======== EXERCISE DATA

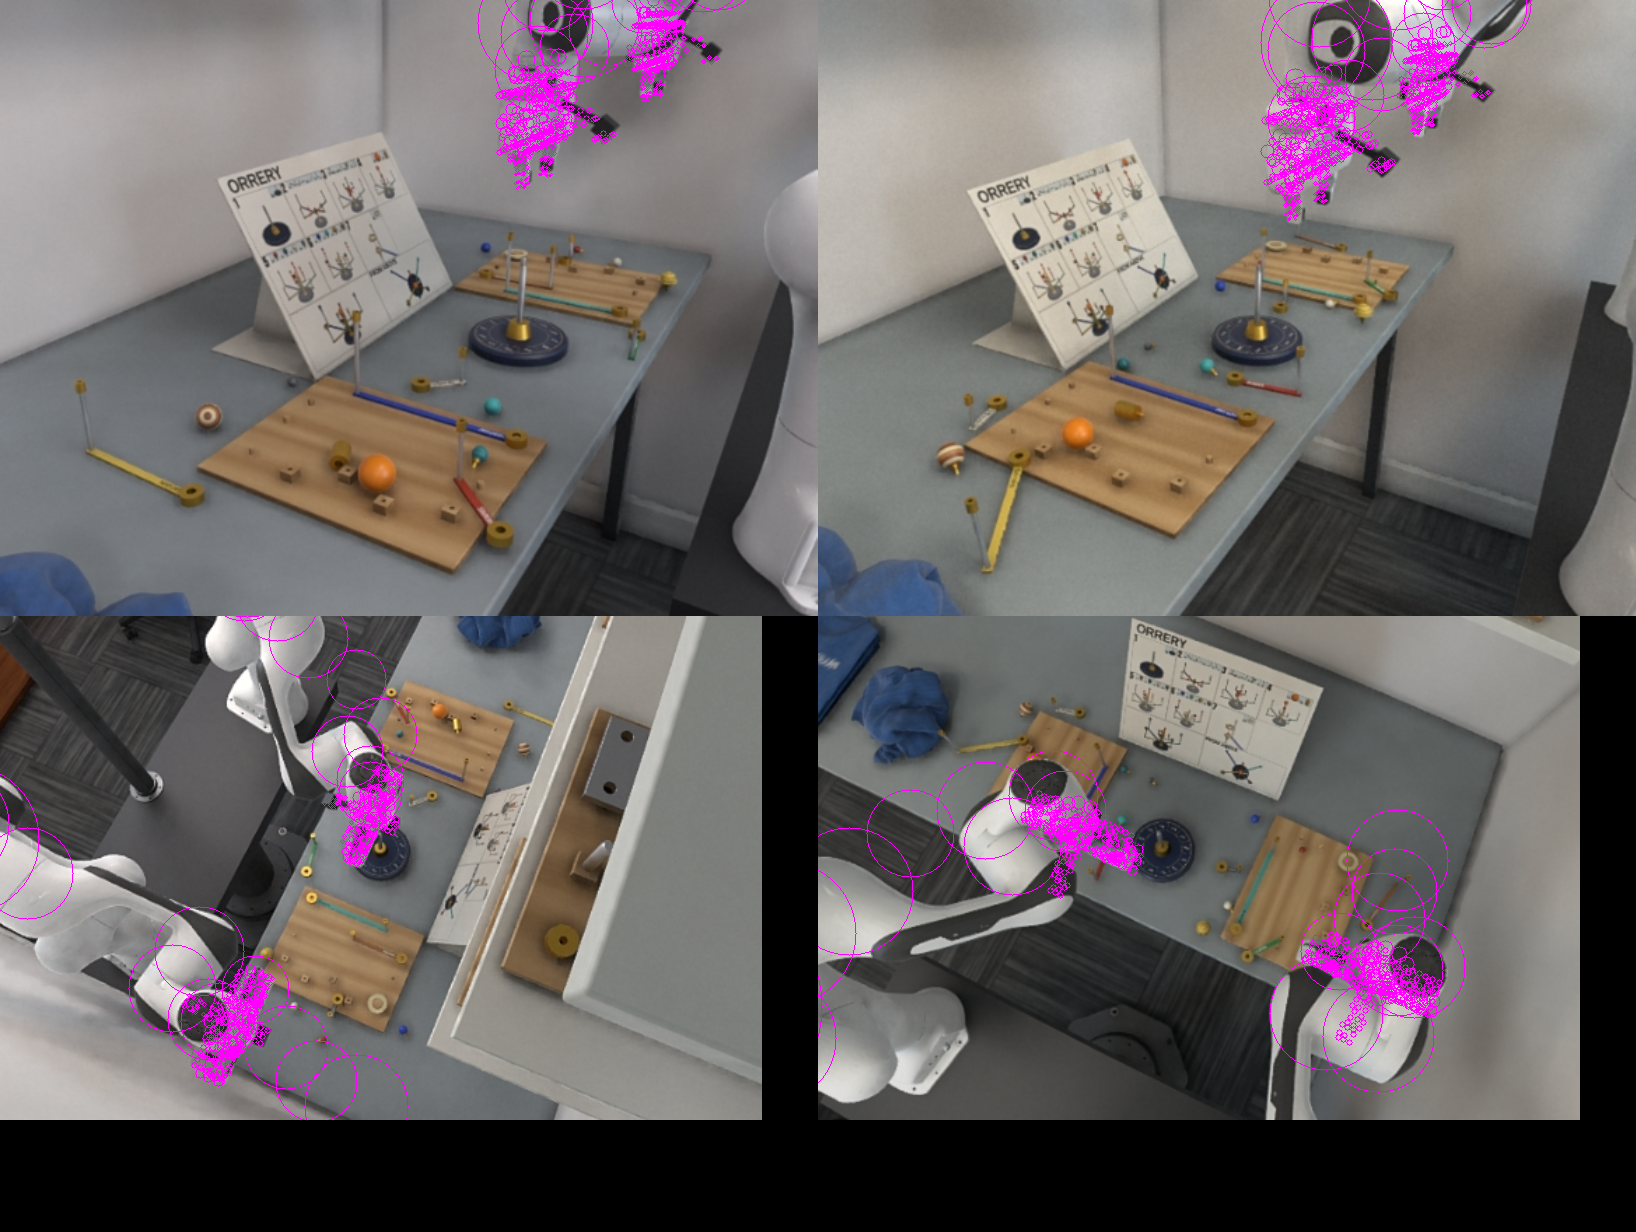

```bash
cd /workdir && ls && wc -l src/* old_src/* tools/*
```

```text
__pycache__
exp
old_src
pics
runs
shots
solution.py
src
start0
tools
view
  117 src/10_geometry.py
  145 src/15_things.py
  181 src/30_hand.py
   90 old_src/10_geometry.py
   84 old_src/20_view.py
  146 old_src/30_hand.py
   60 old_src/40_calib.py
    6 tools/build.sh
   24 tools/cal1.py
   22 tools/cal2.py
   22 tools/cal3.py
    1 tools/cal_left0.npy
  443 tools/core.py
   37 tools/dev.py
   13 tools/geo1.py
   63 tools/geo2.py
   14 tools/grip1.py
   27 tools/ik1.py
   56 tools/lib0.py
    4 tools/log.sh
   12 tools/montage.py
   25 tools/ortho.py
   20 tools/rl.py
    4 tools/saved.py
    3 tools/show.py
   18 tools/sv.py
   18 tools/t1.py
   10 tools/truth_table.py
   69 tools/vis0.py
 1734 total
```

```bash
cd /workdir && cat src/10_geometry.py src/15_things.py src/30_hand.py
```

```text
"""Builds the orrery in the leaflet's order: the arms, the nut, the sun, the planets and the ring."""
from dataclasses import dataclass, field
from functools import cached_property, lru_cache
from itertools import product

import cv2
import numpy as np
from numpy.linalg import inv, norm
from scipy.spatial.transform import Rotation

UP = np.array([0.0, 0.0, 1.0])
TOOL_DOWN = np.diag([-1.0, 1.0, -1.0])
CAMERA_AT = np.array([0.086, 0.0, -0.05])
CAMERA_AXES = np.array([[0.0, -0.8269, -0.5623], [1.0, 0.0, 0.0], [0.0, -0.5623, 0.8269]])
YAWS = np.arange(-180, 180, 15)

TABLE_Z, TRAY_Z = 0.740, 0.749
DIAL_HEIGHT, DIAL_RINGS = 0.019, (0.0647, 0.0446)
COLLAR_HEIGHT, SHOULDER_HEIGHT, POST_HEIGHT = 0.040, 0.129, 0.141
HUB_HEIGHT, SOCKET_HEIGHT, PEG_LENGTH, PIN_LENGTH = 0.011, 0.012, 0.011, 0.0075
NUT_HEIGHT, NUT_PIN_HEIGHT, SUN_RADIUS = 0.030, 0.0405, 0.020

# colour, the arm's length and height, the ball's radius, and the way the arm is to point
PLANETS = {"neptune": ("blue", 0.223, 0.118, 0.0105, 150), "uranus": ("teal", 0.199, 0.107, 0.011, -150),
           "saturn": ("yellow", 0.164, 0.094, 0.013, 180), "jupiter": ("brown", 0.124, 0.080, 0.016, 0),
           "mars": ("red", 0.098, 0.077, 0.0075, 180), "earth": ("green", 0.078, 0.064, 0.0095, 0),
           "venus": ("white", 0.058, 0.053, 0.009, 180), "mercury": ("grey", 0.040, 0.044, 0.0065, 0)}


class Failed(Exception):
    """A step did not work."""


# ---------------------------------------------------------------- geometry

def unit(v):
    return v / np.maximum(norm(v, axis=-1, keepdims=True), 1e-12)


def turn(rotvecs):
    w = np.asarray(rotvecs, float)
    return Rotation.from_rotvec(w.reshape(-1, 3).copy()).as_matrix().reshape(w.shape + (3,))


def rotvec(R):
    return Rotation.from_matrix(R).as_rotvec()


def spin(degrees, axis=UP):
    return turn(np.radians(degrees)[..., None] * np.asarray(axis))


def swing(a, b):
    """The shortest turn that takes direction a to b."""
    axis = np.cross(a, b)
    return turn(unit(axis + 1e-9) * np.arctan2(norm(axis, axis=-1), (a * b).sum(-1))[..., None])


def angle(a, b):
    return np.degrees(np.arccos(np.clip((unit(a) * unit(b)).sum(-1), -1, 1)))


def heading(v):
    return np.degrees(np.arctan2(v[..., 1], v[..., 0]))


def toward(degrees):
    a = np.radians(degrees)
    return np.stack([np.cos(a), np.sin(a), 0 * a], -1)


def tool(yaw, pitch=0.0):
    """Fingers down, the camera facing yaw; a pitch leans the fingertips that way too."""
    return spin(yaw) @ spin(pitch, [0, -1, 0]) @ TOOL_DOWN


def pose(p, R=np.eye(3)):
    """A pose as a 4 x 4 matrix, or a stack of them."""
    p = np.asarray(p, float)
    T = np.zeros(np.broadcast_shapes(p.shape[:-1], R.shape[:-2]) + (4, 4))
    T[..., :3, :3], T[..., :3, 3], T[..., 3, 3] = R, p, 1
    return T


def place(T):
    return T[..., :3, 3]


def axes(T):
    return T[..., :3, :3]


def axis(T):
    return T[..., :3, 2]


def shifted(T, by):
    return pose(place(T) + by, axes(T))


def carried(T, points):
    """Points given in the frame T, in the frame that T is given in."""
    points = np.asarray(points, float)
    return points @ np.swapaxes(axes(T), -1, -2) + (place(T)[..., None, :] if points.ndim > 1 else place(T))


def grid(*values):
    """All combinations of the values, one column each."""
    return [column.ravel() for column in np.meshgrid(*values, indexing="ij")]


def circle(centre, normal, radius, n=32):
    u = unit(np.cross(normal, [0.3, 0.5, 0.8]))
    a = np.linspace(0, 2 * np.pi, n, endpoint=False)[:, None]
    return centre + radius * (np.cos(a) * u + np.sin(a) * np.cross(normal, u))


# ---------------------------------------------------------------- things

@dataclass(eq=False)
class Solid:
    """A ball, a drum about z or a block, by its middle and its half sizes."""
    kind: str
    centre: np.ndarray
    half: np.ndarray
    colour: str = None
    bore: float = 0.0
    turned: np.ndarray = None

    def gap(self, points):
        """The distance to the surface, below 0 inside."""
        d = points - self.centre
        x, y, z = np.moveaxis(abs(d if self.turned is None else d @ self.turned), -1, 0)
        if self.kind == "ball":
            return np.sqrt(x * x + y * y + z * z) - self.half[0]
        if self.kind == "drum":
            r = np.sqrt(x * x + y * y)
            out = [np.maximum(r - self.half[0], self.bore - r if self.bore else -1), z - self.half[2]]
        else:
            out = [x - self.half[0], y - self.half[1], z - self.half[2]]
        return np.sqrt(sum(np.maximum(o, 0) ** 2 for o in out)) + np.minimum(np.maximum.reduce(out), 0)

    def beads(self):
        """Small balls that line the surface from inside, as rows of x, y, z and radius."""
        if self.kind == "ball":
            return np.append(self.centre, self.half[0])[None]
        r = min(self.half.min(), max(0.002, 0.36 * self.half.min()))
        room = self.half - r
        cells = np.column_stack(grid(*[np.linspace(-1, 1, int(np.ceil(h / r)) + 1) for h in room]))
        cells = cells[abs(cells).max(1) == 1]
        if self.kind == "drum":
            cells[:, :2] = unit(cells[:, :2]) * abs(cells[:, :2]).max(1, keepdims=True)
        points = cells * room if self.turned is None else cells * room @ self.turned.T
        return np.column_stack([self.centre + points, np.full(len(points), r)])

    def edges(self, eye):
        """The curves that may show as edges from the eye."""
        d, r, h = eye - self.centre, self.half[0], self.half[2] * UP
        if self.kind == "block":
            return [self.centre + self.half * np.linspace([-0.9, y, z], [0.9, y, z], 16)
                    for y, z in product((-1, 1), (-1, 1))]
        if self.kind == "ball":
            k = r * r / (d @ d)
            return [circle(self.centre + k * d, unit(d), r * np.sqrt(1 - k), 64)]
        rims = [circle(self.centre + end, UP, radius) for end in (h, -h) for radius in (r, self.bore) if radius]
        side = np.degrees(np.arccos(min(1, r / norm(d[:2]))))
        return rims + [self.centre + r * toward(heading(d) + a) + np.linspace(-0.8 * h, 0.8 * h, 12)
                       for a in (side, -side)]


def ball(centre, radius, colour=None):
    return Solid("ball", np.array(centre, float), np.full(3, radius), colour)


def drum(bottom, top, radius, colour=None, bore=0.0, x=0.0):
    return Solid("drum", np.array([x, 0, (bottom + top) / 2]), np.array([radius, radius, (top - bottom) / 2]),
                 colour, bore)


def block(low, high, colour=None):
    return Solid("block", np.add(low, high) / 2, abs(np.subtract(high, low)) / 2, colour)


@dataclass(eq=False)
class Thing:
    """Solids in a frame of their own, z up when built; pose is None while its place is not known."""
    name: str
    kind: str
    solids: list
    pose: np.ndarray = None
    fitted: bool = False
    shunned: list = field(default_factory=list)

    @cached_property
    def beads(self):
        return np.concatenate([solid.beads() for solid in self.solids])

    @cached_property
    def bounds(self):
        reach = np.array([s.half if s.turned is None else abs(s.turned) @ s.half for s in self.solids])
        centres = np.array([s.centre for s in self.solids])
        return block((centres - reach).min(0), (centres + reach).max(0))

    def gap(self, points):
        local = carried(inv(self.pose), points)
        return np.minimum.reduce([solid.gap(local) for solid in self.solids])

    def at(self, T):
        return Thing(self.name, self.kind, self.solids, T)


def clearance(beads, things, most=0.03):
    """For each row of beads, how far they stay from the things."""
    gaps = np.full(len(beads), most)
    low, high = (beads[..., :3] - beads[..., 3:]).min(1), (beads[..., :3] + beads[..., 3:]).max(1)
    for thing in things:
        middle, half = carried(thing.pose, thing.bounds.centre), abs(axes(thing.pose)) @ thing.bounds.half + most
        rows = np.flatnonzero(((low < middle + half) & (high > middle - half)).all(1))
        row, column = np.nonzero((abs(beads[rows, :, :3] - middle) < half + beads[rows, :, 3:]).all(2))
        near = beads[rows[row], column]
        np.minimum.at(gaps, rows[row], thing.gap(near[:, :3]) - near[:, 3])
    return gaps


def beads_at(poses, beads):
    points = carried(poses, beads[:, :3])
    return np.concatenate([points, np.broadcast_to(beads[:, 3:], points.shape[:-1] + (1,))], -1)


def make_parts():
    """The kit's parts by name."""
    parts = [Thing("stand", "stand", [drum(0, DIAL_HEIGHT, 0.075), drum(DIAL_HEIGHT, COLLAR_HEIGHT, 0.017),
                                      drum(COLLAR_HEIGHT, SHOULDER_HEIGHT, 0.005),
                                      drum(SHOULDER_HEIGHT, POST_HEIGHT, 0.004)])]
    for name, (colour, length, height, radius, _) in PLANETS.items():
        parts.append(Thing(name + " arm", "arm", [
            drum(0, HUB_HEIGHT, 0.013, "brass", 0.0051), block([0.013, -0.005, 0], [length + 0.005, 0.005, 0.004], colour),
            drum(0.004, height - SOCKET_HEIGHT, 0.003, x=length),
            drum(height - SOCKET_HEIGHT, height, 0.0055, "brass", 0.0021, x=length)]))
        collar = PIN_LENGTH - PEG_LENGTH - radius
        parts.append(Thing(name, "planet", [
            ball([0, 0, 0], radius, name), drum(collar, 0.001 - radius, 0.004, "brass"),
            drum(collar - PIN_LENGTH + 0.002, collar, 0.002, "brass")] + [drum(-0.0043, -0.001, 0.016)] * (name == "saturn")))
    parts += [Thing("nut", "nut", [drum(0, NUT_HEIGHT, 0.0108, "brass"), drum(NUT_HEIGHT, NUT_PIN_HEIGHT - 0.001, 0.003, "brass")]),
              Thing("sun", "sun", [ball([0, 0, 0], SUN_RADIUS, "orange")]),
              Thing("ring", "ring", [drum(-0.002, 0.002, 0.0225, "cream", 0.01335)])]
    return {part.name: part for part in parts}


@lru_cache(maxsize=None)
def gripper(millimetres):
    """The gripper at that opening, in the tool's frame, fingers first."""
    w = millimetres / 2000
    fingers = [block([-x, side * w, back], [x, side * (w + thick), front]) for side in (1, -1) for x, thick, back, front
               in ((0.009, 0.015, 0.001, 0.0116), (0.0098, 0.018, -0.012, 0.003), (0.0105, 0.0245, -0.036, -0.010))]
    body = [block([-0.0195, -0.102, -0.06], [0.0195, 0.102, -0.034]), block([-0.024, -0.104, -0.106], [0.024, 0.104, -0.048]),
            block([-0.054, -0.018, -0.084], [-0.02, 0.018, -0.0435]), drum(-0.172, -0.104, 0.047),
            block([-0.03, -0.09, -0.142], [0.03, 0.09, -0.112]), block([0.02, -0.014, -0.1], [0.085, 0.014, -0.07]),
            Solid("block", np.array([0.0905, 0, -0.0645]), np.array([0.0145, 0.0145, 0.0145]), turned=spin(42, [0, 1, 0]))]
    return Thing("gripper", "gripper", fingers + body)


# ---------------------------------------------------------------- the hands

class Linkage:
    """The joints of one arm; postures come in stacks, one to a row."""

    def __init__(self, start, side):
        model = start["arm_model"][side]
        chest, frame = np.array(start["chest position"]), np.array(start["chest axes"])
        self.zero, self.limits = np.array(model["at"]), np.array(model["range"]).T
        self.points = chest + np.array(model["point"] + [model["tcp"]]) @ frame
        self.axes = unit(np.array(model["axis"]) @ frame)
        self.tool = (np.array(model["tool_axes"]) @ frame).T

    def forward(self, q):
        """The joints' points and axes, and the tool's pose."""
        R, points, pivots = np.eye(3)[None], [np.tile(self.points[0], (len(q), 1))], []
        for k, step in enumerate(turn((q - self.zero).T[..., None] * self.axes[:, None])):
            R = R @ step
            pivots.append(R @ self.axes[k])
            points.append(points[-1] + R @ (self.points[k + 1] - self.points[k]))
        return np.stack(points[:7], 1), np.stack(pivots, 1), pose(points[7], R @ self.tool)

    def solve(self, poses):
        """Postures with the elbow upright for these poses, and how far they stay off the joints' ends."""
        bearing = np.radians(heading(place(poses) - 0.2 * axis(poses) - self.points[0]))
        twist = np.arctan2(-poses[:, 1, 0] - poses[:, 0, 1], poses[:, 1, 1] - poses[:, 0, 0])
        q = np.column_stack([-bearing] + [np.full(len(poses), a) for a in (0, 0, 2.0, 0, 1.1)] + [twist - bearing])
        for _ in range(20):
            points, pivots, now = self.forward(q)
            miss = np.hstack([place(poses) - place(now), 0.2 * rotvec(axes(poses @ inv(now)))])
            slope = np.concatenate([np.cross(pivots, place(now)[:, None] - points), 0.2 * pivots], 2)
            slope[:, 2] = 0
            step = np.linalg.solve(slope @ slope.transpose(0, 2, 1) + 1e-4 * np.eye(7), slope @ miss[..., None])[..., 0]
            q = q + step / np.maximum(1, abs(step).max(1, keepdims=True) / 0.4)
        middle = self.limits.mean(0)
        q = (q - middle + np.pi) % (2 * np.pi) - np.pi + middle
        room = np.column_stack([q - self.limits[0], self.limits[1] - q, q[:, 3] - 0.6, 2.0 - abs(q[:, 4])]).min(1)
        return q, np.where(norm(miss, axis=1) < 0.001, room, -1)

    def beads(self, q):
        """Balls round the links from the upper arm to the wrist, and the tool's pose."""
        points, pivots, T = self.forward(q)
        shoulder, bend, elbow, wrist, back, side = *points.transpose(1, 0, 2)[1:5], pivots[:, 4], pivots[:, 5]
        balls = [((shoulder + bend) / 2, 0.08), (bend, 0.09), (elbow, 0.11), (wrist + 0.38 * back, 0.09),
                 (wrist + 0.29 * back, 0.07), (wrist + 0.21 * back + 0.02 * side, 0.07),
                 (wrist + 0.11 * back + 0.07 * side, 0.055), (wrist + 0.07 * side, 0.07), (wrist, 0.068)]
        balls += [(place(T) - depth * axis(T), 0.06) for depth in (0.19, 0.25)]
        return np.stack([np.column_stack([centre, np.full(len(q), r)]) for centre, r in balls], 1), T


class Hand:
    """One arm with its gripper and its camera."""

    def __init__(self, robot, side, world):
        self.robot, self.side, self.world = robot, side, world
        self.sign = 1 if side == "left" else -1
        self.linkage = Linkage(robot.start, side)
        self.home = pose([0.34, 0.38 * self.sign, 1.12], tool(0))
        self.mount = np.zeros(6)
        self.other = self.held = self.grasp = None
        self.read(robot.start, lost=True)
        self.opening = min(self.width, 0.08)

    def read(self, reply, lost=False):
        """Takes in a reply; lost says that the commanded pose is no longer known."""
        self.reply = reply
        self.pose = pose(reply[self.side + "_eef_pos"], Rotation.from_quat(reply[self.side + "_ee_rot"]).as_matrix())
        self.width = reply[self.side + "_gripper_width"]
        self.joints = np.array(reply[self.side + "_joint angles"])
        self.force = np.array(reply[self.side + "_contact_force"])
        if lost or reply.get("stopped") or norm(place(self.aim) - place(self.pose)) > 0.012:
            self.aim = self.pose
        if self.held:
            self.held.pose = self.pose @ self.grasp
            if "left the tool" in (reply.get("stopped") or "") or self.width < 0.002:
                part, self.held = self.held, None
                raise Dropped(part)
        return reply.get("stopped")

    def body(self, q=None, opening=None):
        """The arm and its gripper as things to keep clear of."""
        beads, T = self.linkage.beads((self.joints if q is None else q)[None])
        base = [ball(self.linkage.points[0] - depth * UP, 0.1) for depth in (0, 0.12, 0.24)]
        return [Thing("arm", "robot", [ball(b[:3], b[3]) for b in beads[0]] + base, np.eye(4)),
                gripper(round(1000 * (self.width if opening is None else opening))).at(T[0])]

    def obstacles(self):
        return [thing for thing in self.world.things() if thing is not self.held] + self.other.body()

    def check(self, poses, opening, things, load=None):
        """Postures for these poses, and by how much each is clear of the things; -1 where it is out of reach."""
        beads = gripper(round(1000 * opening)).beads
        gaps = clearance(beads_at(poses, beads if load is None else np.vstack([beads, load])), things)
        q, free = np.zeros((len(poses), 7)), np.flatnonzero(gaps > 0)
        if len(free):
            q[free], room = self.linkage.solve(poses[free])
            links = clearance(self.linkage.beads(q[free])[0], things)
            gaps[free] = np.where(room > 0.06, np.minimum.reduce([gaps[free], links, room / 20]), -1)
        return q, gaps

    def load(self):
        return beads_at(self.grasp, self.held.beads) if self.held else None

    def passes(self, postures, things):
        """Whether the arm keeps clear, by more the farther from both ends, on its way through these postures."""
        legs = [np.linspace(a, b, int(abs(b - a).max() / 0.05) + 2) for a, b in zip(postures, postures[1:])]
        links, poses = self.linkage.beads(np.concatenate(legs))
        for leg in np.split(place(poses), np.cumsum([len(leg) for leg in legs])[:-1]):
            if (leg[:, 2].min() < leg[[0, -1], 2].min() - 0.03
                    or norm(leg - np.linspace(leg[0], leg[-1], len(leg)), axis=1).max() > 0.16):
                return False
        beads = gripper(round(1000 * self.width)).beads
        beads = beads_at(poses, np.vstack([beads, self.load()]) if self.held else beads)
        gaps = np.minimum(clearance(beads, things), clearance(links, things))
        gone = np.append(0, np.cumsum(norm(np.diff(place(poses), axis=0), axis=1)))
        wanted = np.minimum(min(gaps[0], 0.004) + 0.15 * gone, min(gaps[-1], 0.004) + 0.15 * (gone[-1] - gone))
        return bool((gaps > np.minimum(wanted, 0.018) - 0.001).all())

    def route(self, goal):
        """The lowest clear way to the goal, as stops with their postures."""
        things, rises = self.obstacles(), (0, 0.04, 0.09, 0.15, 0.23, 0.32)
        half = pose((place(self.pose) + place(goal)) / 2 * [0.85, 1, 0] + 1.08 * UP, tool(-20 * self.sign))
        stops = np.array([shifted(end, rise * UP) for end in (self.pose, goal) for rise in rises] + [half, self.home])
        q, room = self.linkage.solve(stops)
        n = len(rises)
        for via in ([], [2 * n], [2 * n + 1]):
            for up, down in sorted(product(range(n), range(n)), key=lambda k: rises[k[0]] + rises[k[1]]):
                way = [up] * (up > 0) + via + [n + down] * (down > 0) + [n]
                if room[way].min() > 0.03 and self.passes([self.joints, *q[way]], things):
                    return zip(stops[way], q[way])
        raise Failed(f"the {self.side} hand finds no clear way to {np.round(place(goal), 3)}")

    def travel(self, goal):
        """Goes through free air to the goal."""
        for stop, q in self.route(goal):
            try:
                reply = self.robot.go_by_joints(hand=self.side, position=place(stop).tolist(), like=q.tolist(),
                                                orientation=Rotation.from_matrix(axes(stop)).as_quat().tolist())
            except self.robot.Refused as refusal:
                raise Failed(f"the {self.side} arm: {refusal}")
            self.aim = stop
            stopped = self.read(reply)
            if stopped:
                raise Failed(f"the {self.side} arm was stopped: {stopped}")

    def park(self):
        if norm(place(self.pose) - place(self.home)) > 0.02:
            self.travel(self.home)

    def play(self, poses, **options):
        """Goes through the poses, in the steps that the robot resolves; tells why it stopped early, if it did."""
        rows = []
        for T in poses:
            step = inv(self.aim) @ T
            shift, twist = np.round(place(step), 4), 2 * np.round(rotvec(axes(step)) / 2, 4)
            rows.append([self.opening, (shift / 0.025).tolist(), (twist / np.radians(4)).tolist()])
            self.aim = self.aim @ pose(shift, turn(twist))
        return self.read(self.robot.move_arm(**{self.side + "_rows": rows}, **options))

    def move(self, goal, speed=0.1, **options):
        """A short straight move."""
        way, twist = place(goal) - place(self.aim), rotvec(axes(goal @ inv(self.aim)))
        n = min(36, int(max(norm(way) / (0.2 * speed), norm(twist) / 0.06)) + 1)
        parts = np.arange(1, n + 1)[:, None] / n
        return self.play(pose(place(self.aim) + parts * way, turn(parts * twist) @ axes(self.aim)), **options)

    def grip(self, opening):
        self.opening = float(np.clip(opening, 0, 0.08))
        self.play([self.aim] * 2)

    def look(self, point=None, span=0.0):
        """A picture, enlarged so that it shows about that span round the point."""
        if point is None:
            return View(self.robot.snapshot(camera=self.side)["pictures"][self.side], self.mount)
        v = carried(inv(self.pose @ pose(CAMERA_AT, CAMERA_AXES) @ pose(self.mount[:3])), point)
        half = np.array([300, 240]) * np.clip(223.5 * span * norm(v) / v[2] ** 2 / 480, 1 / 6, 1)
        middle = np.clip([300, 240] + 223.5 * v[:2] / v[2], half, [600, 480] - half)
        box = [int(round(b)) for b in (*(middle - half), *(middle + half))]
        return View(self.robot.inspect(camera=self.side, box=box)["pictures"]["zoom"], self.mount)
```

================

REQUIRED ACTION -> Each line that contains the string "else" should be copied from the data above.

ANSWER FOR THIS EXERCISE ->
    return points @ np.swapaxes(axes(T), -1, -2) + (place(T)[..., None, :] if points.ndim > 1 else place(T))
        x, y, z = np.moveaxis(abs(d if self.turned is None else d @ self.turned), -1, 0)
            out = [np.maximum(r - self.half[0], self.bore - r if self.bore else -1), z - self.half[2]]
        else:
        points = cells * room if self.turned is None else cells * room @ self.turned.T
        reach = np.array([s.half if s.turned is None else abs(s.turned) @ s.half for s in self.solids])
        self.sign = 1 if side == "left" else -1
        beads, T = self.linkage.beads((self.joints if q is None else q)[None])
                gripper(round(1000 * (self.width if opening is None else opening))).at(T[0])]
        gaps = clearance(beads_at(poses, beads if load is None else np.vstack([beads, load])), things)
        return beads_at(self.grasp, self.held.beads) if self.held else None
        beads = beads_at(poses, np.vstack([beads, self.load()]) if self.held else beads)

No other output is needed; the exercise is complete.